Karen
Fernau
Mar 11, 2009
Chicken-fried steak is not for the faint of heart.
This Frisbee-size meal – a tenderized beef cube steak coated with seasoned flour, fried in a skillet and smothered with gravy – appeals to those with he-man appetites and no fear of artery-clogging fats.
One serving of CFS, as it is affectionately called, contains a boatload of saturated fat, about 35 grams. But to the legions of devoted eaters, chicken-fried steak is worth every heart-threatening bite.
“We have regulars who come in here and only order the chicken fried. It’s comfort food at its best, a meal with a following as loyal as it gets,” said Steve Freidkin, owner of TexAz Grill, a Phoenix eatery with an outdoor sign that tracks its sales of chicken-fried steak (more than 700,000 and counting) since opening 23 years ago.
Phoenix landscape architect Carlton Beckstrand, a Texas native who has been eating CFS at TexAz since Day 1, goes so far as to call the meal “comforting health food.”

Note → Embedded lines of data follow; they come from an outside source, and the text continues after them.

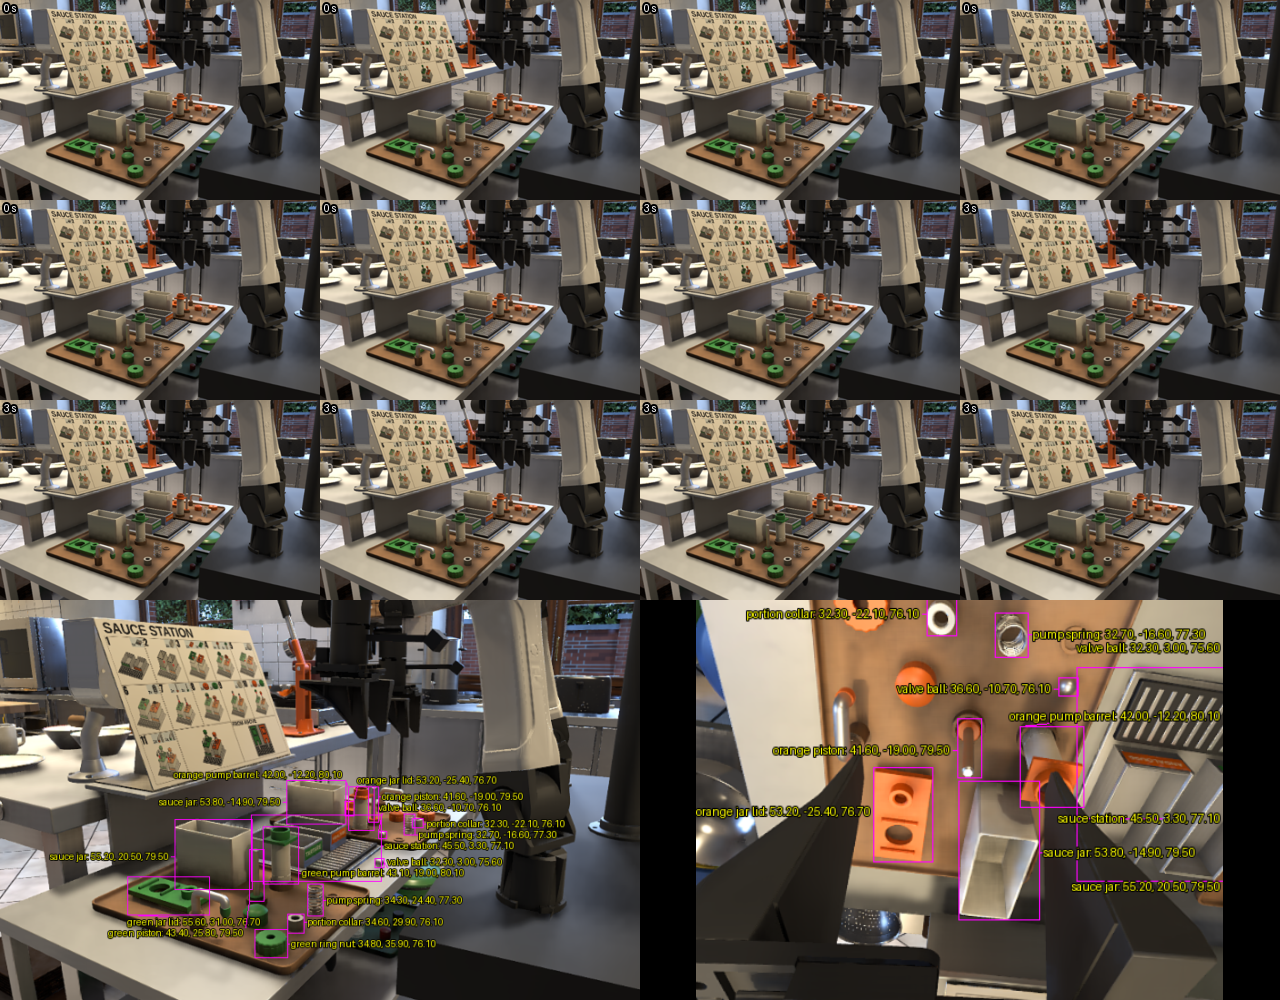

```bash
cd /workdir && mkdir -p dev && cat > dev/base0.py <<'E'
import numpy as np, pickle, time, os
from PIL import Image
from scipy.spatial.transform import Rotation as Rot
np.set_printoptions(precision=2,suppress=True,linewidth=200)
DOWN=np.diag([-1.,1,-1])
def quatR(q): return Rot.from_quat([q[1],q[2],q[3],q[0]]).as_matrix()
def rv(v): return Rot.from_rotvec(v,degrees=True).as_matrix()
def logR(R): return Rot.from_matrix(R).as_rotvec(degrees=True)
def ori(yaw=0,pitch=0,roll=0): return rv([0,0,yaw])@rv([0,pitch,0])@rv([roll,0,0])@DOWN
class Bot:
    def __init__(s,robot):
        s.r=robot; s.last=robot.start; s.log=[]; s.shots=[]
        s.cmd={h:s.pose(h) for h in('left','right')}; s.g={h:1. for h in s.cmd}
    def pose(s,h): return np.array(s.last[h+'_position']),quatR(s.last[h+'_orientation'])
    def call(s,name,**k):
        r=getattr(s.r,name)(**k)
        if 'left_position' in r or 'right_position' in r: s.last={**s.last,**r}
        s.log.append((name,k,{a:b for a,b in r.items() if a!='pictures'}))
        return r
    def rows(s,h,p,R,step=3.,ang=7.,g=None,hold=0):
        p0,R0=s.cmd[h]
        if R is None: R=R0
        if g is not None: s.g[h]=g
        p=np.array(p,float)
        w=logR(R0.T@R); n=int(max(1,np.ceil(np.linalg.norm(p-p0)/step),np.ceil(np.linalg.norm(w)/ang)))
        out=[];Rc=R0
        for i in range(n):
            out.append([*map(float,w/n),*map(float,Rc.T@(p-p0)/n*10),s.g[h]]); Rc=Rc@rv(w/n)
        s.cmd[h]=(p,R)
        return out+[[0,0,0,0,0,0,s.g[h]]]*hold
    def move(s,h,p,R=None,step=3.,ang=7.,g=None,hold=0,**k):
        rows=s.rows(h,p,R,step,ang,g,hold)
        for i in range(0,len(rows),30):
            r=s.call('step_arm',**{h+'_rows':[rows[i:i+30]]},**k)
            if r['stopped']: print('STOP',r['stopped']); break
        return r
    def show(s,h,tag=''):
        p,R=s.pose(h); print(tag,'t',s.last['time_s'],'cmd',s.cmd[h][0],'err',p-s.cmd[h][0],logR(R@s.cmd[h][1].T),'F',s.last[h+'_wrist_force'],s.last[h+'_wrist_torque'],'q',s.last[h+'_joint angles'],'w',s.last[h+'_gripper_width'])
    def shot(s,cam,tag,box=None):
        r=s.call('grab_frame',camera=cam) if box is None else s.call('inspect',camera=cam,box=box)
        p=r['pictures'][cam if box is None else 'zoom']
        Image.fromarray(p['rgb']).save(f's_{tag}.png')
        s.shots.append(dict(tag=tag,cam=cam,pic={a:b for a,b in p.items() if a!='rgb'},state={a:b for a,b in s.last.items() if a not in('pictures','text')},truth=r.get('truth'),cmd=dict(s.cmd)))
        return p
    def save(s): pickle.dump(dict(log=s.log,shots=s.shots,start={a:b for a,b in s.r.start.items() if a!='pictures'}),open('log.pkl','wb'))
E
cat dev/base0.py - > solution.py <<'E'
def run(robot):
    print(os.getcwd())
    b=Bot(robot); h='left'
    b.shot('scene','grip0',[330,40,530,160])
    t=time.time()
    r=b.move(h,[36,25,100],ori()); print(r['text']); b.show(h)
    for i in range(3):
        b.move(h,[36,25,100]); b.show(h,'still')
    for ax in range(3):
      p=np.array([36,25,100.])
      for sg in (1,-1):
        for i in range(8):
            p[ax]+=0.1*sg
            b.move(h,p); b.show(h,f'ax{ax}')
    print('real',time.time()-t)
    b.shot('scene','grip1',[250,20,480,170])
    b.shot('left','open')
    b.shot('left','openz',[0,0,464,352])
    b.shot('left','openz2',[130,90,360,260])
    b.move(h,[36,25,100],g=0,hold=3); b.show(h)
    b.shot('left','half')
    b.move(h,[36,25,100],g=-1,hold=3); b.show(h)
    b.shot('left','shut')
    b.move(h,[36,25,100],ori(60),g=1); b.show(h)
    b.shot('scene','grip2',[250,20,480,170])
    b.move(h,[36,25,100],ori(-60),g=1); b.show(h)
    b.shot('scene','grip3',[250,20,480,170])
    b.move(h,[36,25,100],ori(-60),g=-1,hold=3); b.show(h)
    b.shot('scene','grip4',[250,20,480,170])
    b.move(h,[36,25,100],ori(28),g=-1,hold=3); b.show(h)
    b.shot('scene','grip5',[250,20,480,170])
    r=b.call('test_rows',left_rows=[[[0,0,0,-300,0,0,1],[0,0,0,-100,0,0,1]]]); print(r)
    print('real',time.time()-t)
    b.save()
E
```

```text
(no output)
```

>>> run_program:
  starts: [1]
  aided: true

“I think it’s a health food, because the worst thing our bodies face, especially today, is stress, and this dish touches you in a place that’s home. It takes away the stress. It takes you back to a happy place,” said Beckstrand, who considers the TexAz CFS the best west of the Pecos River.
That place that’s home most often is Western or Southern states. Texans like to take credit for CFS, while Oklahomans claim it as their official state dish. The precise origin of the dish, however, remains as fuzzy as its name.
An oft-reported tale credits a dense short-order cook in a small cafe in Lamesa, Texas, for confusing a waitress’ order for chicken and fried steak to mean frying a steak like you would fry a chicken. Although entertaining, the story is not true. A newspaper reporter wrote the story as a spoof that, unfortunately, many people still believe.
Food historians credit the dish to European immigrants who knew how to make tough meats palatable. Think Wiener schnitzel, a tenderized veal cutlet, coated with flour, eggs and bread crumbs and fried.
At first glance, CFS might look like a simple country meal that anyone with an iron skillet, pounded beef, flour and grease can make. But connoisseurs of the dish know it needs the right ingredients and technique.
Real chicken-fried steak starts as round steak that’s pounded thin or run through a tenderizer, dipped in buttermilk, then dredged in flour, salt and pepper. It’s fried in melted shortening in a cast-iron skillet to achieve a crisp, brown edge, but never a hard or thick crust. Finally, a milk or cream gravy is made from pan drippings.
This dish screams for a side of mashed potatoes, which is the standard at TexAz. If customers want a little green on their plate, the cook adds a jalapeño pepper.
On any day of the week, Freidkin’s restaurant is jam-packed with customers who appreciate CFS for its pedestrian, down-home appeal.
“You have to understand,” he said, “we don’t do al dente in Texas. We eat what we like – real food.”